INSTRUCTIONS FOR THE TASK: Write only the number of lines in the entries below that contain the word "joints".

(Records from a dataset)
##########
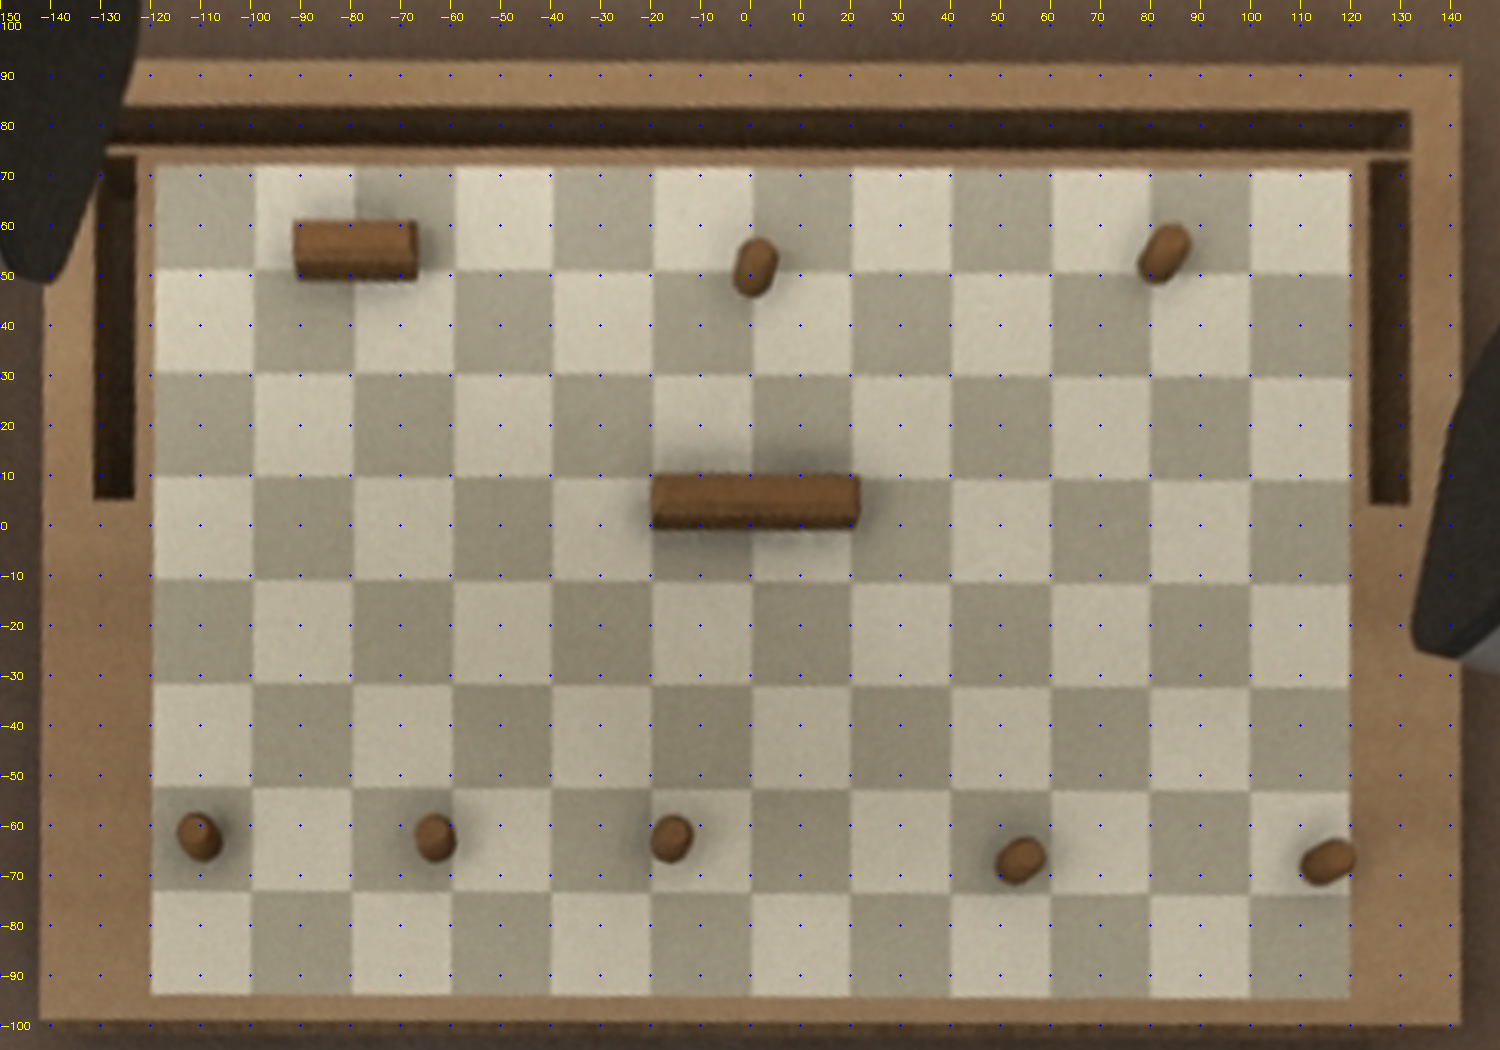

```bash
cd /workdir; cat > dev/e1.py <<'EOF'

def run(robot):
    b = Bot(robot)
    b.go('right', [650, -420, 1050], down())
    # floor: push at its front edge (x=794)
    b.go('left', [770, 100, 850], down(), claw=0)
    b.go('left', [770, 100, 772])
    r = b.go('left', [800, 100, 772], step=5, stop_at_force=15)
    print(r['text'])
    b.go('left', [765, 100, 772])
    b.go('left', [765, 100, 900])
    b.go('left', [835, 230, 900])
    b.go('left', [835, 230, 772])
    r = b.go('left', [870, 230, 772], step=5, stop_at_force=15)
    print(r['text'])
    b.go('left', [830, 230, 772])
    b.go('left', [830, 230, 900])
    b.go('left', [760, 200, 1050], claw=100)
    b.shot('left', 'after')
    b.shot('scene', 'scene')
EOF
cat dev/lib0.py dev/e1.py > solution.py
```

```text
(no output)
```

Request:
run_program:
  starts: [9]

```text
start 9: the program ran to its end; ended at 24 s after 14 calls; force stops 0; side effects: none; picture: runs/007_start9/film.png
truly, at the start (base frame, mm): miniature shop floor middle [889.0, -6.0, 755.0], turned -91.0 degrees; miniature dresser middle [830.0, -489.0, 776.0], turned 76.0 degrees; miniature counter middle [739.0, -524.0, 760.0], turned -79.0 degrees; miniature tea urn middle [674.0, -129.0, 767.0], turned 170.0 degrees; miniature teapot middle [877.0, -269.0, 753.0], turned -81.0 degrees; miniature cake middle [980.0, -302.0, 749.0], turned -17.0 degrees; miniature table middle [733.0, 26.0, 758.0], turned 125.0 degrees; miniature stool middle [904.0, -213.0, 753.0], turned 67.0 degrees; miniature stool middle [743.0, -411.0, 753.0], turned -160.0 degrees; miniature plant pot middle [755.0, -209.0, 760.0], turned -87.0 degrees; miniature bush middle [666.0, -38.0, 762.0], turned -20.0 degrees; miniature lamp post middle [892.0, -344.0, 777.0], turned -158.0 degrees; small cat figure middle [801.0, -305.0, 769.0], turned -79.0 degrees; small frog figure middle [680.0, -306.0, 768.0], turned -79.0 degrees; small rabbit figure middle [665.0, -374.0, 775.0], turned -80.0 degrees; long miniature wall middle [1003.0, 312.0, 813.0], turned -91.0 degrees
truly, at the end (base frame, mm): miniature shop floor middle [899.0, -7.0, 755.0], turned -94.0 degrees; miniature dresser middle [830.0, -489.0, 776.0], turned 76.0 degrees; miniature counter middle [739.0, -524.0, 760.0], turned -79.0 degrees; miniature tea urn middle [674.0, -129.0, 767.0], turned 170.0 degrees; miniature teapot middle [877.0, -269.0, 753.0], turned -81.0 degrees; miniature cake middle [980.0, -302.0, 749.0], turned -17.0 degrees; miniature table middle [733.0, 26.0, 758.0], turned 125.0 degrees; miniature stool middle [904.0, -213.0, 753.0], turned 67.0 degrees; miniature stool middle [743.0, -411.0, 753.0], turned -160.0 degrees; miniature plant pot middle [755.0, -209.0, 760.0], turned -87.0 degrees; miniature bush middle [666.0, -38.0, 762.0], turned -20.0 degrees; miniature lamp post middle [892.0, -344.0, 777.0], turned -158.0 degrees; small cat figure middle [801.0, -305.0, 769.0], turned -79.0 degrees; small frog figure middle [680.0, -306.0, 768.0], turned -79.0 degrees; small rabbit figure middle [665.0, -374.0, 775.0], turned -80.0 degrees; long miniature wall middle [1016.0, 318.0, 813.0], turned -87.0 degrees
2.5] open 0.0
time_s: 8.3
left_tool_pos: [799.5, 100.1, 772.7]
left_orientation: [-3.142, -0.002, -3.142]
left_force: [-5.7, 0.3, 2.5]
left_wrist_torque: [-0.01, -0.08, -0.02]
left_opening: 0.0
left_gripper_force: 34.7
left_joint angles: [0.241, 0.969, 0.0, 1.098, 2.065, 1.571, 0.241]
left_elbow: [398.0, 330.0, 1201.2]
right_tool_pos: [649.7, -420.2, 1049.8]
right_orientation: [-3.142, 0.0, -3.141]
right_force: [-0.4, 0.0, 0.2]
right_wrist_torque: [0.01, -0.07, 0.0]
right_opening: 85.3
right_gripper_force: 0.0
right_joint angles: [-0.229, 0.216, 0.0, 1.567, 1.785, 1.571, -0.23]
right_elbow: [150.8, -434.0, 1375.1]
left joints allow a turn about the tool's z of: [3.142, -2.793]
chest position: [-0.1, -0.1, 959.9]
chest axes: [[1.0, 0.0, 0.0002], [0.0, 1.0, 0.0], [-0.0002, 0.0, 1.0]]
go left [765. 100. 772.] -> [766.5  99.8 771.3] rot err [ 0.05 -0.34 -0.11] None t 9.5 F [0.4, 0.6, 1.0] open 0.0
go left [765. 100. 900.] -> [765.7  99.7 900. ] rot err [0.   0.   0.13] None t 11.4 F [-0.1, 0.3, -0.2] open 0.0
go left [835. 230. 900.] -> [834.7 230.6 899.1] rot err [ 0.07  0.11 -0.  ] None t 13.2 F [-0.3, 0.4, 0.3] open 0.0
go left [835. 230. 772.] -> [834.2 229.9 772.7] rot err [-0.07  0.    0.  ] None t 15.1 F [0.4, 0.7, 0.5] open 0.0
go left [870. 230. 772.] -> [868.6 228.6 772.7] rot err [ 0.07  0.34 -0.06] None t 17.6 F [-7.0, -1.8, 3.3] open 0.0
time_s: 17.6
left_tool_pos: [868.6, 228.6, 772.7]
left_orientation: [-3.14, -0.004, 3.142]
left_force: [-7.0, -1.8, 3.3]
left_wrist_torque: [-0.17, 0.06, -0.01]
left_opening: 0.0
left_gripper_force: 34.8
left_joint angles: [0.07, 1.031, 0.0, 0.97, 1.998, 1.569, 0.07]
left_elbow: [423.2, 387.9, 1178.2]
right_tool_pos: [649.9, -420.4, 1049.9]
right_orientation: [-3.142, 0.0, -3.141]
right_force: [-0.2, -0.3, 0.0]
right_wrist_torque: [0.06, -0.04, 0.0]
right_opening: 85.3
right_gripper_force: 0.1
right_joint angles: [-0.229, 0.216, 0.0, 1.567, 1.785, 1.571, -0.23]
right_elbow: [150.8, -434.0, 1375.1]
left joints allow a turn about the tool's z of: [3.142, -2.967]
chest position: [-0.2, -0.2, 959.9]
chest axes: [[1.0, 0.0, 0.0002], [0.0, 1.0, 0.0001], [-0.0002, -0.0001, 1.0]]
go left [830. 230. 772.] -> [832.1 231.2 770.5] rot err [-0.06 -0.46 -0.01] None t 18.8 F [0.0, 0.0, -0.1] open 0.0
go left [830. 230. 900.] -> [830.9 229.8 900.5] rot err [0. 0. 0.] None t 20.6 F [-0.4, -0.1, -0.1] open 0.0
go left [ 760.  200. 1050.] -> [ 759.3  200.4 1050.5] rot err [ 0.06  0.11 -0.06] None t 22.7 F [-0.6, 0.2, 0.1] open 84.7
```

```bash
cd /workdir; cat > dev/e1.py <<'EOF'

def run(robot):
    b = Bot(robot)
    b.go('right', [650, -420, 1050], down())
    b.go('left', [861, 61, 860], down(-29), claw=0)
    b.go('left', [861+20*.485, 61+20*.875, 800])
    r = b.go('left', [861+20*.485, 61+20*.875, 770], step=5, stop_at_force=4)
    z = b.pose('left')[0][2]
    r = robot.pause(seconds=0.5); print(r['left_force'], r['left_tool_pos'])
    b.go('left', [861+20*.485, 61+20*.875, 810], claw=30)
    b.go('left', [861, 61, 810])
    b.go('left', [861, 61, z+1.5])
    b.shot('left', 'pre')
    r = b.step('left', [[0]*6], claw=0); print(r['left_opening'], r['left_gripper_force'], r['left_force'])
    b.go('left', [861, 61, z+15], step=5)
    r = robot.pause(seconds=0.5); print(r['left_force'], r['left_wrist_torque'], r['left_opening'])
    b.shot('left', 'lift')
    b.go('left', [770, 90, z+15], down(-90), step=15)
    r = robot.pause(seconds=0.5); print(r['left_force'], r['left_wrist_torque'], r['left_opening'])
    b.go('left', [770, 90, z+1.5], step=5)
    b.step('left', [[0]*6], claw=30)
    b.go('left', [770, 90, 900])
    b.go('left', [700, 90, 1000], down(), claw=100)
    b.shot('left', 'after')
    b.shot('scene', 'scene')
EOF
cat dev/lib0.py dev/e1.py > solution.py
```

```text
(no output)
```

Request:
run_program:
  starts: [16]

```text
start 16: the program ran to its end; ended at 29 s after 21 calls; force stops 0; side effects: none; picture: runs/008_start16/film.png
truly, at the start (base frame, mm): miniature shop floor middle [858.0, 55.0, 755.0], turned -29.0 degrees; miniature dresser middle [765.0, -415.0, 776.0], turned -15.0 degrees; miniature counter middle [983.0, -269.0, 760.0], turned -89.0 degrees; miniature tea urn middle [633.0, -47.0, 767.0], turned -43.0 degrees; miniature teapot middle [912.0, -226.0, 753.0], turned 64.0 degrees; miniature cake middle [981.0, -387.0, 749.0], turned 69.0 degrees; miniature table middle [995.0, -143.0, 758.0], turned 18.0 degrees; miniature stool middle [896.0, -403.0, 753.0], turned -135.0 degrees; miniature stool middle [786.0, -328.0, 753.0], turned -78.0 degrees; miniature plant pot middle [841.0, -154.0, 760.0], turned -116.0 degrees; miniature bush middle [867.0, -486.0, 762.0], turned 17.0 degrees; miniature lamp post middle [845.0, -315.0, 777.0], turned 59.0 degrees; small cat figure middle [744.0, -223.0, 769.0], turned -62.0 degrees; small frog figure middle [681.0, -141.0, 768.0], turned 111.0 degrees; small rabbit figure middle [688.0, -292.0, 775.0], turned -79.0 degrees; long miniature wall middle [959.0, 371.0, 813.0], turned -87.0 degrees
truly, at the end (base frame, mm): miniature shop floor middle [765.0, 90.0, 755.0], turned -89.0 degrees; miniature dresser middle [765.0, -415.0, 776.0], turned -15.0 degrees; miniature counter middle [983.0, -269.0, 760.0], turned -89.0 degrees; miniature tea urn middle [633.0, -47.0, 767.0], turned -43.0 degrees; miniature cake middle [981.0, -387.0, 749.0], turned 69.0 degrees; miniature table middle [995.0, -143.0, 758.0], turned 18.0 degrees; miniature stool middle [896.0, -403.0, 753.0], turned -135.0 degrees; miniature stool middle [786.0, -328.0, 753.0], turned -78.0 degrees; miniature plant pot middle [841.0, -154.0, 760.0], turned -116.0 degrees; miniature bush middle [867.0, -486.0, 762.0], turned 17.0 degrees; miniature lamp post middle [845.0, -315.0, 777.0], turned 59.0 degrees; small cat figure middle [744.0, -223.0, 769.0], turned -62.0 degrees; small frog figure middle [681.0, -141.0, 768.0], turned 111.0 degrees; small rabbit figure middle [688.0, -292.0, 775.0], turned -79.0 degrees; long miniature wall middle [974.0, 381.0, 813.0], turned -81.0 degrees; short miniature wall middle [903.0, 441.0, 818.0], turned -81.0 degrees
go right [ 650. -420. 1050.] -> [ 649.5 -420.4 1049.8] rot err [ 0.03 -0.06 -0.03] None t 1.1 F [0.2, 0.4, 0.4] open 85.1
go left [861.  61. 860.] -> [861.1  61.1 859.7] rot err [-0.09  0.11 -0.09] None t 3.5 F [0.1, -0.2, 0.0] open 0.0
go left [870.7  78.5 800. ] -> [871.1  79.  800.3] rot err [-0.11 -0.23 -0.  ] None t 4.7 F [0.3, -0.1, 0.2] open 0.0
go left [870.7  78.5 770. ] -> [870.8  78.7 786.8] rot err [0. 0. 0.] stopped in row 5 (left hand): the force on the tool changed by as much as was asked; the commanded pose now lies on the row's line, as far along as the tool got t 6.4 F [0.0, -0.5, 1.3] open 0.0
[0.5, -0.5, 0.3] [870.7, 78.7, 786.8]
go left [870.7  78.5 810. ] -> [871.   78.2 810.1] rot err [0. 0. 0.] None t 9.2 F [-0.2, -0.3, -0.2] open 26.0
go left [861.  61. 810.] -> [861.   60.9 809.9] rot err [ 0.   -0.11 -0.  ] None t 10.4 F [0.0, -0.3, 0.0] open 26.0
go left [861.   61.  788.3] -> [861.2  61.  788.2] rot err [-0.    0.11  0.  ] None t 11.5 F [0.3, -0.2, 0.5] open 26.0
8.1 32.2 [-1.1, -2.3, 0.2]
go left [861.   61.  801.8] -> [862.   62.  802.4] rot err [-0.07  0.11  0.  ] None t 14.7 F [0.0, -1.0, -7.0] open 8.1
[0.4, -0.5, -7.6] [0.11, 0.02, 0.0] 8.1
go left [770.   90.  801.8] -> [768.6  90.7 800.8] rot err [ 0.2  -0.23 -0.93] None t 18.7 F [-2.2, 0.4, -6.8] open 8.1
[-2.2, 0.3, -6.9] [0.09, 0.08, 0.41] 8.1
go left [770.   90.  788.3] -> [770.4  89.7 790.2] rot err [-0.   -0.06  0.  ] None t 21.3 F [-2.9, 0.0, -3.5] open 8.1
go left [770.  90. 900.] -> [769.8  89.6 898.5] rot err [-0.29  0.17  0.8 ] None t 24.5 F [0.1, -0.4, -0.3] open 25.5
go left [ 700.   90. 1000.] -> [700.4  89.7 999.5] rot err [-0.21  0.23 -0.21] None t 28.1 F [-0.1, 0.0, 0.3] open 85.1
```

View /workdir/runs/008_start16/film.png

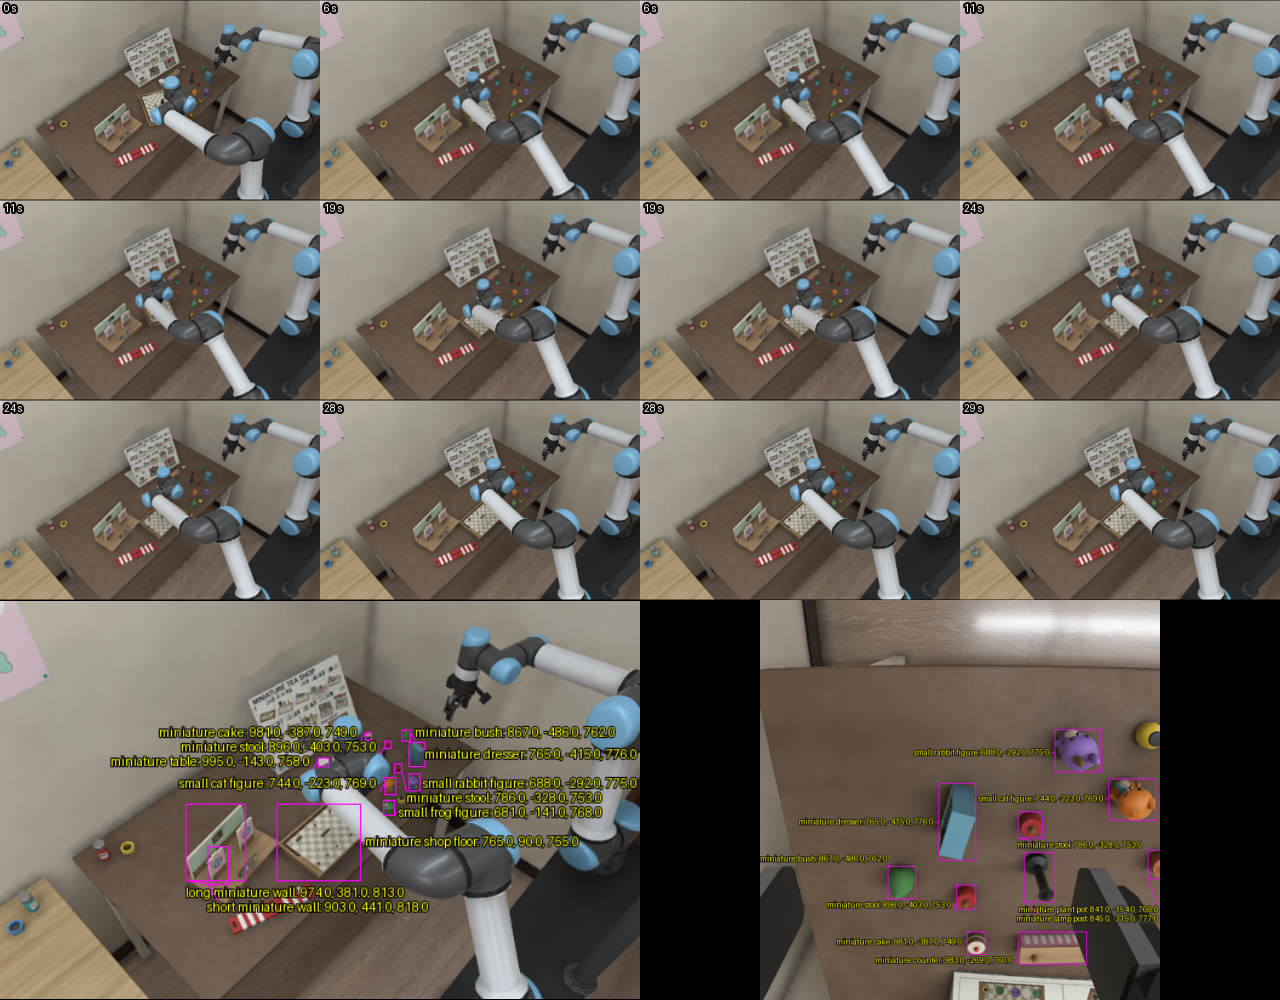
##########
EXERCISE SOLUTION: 2